Are you working too hard? Now don’t get me wrong, having your own business requires effort for sure. And in many ways it requires more effort than working for someone else. But if you do it right, the more effort does not feel like more work, and certainly does not mean suffering like so many people do in a job. But like I said, you have to do it right. I want to share with you 3 reasons it’s harder to make $50,000 than it is to make $100,000 or more.
- Trading time for dollars. Now I know you’ve probably heard that phrase a million times before, but let me explain a bit deeper what it means and where your attachment to it comes from. If you went to school in the United States (and probably elsewhere, but I am not familiar with other places), you were conditioned from a very early age to be a worker. You got up early, often before you want to, eat breakfast whether you were hungry or not, went to school, and were told all day long when to sit, when to move, when to eat or drink, go to the bathroom, play, concentrate, etc. You were also told what to pay attention to, what to learn, what to value, how to follow instructions, and what would be approved or disapproved of. Your time and your value were regulated strictly by the clock and grades. I need to say here that all of this is a relatively new occurrence since the 19th century and the advent of public education and factory work, which were developed hand-in-hand. But that is an article all its own!

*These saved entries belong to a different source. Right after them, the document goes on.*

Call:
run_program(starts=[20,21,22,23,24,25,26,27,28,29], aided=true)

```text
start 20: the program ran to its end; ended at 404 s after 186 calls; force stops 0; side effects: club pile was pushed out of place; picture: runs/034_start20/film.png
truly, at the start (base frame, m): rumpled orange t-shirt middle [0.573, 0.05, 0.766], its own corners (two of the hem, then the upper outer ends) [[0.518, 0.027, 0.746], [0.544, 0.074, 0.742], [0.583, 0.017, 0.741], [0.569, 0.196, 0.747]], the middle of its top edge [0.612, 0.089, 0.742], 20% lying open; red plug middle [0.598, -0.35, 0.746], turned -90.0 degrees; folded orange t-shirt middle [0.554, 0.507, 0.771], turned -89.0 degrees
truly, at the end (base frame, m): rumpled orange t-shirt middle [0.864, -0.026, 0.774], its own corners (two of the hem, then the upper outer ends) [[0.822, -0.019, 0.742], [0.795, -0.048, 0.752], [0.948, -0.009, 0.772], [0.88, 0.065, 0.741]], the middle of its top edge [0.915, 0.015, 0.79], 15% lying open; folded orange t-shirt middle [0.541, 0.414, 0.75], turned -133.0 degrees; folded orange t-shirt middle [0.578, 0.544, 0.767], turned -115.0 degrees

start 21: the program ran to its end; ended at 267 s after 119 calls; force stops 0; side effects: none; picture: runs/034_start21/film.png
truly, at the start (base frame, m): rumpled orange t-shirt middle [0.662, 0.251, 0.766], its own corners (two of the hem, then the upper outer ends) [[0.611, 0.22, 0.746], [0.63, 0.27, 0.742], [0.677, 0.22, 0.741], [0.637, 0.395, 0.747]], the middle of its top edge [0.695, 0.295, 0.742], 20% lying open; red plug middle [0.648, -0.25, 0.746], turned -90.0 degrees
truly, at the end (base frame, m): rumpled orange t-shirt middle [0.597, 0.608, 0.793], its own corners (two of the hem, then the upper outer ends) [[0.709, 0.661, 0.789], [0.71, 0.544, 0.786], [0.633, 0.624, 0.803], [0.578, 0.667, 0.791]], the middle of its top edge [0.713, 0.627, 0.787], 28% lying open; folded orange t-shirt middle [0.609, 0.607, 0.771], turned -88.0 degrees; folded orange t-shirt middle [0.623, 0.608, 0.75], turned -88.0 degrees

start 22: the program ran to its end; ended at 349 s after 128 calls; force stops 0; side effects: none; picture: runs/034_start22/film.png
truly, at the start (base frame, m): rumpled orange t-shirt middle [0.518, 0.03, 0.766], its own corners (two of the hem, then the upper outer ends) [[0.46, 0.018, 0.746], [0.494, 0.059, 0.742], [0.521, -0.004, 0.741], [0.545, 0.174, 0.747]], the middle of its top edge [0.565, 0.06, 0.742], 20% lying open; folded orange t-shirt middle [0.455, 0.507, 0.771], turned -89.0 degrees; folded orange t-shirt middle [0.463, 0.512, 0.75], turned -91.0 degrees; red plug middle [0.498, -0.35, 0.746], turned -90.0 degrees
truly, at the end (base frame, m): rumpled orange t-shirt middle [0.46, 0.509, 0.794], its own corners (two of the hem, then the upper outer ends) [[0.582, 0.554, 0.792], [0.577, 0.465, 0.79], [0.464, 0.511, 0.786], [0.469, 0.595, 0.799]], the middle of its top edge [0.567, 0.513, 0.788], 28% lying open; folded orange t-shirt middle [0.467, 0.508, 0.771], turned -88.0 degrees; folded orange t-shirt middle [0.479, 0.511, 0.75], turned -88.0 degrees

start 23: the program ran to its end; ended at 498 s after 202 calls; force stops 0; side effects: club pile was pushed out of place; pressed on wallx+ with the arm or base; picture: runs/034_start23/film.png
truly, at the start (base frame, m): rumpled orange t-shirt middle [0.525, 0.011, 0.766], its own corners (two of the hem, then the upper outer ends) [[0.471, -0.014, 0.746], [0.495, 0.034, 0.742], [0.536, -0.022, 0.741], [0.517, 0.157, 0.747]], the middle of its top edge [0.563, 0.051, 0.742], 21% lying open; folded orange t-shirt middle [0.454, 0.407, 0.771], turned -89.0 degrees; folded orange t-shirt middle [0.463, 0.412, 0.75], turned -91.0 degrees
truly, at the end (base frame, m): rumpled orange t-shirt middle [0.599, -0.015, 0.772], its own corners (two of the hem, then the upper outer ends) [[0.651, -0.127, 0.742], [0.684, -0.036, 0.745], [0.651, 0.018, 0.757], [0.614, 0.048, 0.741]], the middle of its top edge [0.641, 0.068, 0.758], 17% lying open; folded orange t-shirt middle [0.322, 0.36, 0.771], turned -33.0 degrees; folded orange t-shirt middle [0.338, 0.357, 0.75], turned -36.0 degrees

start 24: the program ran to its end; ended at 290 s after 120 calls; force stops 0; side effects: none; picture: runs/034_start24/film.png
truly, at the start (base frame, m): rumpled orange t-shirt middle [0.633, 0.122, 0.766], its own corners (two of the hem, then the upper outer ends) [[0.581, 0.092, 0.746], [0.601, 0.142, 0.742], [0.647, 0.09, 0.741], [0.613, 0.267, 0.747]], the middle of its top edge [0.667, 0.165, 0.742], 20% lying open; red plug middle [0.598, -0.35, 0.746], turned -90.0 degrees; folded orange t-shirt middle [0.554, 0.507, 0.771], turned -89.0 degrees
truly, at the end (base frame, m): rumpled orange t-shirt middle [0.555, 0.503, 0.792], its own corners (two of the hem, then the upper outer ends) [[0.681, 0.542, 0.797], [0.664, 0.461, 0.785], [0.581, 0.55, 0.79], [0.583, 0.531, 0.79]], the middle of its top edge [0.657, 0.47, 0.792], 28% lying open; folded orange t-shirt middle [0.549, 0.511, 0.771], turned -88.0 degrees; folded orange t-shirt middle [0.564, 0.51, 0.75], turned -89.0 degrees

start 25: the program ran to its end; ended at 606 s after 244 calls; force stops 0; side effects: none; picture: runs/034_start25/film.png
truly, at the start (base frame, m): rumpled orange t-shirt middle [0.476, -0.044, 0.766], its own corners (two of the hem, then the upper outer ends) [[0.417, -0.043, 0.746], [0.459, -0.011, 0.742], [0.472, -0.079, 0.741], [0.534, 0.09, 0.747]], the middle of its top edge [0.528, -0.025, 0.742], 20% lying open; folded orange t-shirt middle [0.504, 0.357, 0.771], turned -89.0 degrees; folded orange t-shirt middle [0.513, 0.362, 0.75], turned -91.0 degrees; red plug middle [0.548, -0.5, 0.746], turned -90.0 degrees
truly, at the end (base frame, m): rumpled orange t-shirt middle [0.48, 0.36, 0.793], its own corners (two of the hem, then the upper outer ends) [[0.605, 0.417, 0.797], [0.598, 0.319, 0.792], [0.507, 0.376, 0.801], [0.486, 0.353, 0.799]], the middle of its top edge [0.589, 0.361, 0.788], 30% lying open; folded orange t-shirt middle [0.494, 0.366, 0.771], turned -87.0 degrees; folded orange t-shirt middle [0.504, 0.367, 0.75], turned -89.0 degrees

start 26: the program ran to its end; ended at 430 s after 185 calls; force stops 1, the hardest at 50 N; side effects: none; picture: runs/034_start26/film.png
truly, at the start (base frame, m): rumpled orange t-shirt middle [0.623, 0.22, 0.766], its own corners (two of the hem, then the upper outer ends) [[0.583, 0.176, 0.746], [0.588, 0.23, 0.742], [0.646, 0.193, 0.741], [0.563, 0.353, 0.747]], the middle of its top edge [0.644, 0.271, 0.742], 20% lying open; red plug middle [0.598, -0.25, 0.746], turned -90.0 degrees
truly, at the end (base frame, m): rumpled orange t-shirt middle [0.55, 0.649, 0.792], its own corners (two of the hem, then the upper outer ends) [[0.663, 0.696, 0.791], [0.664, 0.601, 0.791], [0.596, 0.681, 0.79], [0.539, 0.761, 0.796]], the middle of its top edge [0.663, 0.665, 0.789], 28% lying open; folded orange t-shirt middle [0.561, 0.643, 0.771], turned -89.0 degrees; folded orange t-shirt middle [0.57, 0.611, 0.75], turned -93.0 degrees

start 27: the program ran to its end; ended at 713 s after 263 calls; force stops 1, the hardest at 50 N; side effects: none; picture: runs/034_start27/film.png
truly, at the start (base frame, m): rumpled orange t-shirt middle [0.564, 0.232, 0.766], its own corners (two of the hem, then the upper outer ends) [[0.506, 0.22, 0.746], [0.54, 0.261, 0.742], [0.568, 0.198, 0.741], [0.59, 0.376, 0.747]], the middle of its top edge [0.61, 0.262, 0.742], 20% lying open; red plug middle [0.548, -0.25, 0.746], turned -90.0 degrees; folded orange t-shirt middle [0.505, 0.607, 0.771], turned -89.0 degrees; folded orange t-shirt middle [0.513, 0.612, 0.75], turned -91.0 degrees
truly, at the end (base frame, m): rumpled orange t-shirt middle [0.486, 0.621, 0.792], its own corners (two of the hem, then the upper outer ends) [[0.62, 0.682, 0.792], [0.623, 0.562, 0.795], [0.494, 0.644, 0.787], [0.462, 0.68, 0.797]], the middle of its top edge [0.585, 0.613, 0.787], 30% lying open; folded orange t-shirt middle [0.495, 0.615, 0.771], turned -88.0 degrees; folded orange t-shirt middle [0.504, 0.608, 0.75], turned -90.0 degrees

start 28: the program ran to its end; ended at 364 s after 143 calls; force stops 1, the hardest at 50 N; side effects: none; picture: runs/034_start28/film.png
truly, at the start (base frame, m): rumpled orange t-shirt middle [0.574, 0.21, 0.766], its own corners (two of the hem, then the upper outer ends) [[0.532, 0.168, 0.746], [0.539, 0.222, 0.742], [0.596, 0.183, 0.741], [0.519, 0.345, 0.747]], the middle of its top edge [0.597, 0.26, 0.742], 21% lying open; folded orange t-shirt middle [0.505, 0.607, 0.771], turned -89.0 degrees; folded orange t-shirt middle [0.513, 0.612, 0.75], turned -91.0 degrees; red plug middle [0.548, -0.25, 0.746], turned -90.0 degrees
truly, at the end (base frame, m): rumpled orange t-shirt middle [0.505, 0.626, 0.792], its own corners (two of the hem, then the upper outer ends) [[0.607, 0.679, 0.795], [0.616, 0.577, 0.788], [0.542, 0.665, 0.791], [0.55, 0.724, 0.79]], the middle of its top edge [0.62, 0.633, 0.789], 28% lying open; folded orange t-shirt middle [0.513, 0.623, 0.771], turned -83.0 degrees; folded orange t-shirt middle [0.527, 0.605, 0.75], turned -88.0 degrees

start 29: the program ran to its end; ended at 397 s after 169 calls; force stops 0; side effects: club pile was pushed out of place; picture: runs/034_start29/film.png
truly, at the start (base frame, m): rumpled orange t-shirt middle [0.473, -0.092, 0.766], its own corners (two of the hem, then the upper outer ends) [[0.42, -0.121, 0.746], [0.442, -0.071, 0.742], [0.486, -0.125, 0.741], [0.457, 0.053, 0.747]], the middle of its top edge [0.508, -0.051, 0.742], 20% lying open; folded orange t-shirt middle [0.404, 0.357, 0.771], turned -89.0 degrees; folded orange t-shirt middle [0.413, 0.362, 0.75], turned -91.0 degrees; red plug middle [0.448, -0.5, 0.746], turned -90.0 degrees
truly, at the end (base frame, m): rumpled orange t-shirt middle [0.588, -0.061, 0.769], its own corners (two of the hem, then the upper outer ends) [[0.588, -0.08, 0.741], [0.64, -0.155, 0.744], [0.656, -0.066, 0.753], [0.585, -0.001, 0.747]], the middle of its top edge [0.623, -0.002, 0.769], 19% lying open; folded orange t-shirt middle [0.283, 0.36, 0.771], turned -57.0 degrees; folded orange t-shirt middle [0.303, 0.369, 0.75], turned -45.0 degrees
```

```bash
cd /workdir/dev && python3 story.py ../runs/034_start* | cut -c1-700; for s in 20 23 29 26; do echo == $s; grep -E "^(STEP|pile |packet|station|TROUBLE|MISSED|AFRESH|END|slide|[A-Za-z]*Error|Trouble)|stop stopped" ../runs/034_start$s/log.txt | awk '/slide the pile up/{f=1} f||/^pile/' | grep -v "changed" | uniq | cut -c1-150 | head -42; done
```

~> The point here is that very often when people in service professions first create their own businesses, what they do is create a job for themselves. They think, okay I do massage therapy or life coaching and I’m going to charge $100 per hour. That sounds pretty good, doesn’t it? They set up their pricing this way because they are accustomed to thinking in terms of selling their time, rather than selling the result or the transformation that their service provides. It’s deeply conditioned from school to make sense this way. But it really doesn’t. It’s a way for employers to keep track of their employees, just like teachers track their students. Because when you are in service, what really matters is what people get from working with you, not the amount of time it takes to get that result.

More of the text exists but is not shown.